秋华年转而说道,“我还以为郁闽也是有力的竞争人选呢。”
祝经纬这些日子把这打探的清楚。
“也有一些人压郁氏一族的天才,不过比起云瑟兄和祁雅志就差远了。”
“乡试是整个辽州的厉害秀才一起考的,和院试不一样,大家更看好年纪大些,经验丰富的。”
“如果不是云瑟兄书生钦差的名头传的响,他也不会有那么多人看好。”
元化二十二年八月前夕,所有辽州籍有把握下场举业的秀才齐聚襄平府,预备着鲤鱼跃龙门的那一试。
作为舆论的焦点,被无数人看好的解元人选,杜云瑟依旧神情平静,一切如常。
所有在考前试图递贴子与他攀谈的人,都被拒绝了。
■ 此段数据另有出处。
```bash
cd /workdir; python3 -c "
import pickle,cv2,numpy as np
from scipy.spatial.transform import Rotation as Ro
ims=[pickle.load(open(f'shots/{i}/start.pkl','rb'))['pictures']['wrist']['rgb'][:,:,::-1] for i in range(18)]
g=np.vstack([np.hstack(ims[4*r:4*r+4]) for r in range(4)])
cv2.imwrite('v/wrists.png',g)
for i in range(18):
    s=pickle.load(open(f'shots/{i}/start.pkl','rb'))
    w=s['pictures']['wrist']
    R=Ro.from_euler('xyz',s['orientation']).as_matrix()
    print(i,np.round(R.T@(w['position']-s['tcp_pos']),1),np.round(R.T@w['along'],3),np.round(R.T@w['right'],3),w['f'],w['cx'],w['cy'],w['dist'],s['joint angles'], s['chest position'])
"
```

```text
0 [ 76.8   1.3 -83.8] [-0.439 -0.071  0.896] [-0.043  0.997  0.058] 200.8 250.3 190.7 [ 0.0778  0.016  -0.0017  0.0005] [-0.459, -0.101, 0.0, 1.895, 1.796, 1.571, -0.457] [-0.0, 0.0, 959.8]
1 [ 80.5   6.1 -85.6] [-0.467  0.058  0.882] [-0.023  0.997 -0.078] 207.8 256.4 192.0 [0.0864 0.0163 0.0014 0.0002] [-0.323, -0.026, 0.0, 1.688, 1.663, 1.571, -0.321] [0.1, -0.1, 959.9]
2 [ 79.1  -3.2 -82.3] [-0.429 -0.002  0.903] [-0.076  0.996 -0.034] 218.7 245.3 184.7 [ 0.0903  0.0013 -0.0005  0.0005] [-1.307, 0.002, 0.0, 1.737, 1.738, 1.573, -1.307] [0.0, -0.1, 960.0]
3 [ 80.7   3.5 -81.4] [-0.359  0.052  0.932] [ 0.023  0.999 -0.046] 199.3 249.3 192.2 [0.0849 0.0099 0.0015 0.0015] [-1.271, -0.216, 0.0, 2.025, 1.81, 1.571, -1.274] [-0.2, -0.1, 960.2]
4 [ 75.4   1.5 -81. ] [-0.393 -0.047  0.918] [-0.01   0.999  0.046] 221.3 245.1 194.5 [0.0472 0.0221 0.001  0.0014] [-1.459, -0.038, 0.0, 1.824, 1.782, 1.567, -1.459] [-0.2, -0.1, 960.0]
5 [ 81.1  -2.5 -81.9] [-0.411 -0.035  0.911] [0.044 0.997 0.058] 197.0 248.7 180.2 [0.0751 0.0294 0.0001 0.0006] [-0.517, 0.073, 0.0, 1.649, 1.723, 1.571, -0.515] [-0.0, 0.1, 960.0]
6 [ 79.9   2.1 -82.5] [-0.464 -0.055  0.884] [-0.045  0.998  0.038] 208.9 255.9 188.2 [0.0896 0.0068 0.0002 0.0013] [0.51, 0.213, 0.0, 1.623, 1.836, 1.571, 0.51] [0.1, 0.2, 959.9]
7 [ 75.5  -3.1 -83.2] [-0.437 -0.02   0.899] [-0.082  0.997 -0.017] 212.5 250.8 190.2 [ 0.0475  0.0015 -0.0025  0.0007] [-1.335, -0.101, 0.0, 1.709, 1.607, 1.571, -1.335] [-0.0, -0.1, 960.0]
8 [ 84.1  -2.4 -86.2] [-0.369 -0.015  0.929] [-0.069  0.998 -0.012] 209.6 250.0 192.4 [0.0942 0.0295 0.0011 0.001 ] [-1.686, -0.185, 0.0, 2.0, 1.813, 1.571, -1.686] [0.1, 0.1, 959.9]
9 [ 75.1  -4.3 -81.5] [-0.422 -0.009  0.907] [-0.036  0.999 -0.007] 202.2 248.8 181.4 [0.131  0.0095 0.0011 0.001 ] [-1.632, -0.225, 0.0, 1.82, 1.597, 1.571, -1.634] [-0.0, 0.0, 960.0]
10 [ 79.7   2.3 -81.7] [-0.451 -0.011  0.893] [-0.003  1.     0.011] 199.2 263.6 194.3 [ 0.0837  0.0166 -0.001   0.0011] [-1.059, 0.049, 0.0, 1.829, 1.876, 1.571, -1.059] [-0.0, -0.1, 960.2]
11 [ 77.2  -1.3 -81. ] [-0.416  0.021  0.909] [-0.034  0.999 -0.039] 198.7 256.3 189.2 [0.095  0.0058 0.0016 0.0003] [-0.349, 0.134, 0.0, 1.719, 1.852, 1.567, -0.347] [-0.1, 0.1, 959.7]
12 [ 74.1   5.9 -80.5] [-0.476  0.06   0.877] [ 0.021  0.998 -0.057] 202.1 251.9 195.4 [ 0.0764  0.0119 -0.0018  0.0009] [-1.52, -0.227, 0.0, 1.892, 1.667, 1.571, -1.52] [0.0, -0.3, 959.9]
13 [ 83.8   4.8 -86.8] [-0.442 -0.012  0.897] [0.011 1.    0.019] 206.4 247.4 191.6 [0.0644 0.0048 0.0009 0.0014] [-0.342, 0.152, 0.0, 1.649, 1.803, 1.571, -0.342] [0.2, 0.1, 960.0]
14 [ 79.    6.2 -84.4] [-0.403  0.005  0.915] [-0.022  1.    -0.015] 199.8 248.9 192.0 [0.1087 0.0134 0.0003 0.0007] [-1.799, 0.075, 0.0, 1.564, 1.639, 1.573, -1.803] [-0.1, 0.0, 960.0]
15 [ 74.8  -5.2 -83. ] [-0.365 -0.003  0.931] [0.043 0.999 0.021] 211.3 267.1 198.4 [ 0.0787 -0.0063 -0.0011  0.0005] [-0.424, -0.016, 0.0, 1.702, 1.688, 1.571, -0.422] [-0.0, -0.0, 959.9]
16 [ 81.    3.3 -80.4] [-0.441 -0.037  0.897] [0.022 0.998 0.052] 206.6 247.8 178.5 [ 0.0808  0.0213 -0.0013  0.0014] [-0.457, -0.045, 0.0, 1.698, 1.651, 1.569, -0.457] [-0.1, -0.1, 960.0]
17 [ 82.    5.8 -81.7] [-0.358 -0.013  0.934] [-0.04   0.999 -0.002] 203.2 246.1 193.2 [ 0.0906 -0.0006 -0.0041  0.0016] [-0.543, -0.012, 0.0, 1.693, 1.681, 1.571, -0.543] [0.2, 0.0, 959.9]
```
杜云瑟照常在清风书院认真读书,每五日休沐时早早回家,与秋华年对坐闲谈,相拥而眠。
被他波澜不惊的表现感染,家中其他人也不再紧张,静静数着日子,等待乡试的来临。
乡试的地点也在襄平府贡院,贡院的人已经提前搭好了合适数量的号房。
因为一场要考三天,考试时考生不许离开号房,所以号房比院试时的稍大一些。
但因为地方紧张,大的也有限,里面依旧是一高一低两张木板,低的当板凳,高的当桌子,睡觉时就把两张木板拼起来。
除此之外,再给一盆炭火,两根蜡烛,褥子什么的都要自带,并且不许有夹层,防止舞弊现象。
秋华年打听了许多经验,早早就开始帮杜云瑟准备乡试用的东西,现在家里条件好了,他不求省钱,只求东西是最好用的。
带进场的东西不许有夹层,秋华年便买了两大张纯色狐狸皮拼起来的褥子,轻便又保暖,既可以垫在干硬的木板上,也可以在湿冷的号房里御寒。
衣服也不能穿夹层的,就多做几层,现在天气转凉,不怕热就怕冷,大不了白天脱下来垫着,晚上再穿上。
秋华年思及自己在现代考试时的经验,把衣服做的很宽松,还别出心裁地做了一双“拖鞋”。
连坐一整天不换鞋,脚绝对会肿。
而穿宽松睡衣去考试的快乐,大学生只要体验过,就绝不会忘记。
秋华年把这一样一样东西拿给杜云瑟看,杜云瑟一直配合着,让试穿就试穿,让夸赞就夸赞。
“如果用起来不错,说不定还能卖呢。”
秋华年这句话说完,杜云瑟的脸瞬间沉了一下,像是不高兴了。
秋华年挑眉,“怎么?这个醋你都吃?”
杜云瑟顿了顿,“没有。”
秋华年笑了,“那我就让人照着样子抓紧多做一些,在秋记六陈卖,多少能赚一笔。”
杜云瑟浅浅嗯了一声。
秋华年大胆地挑着他的下巴,端详一番。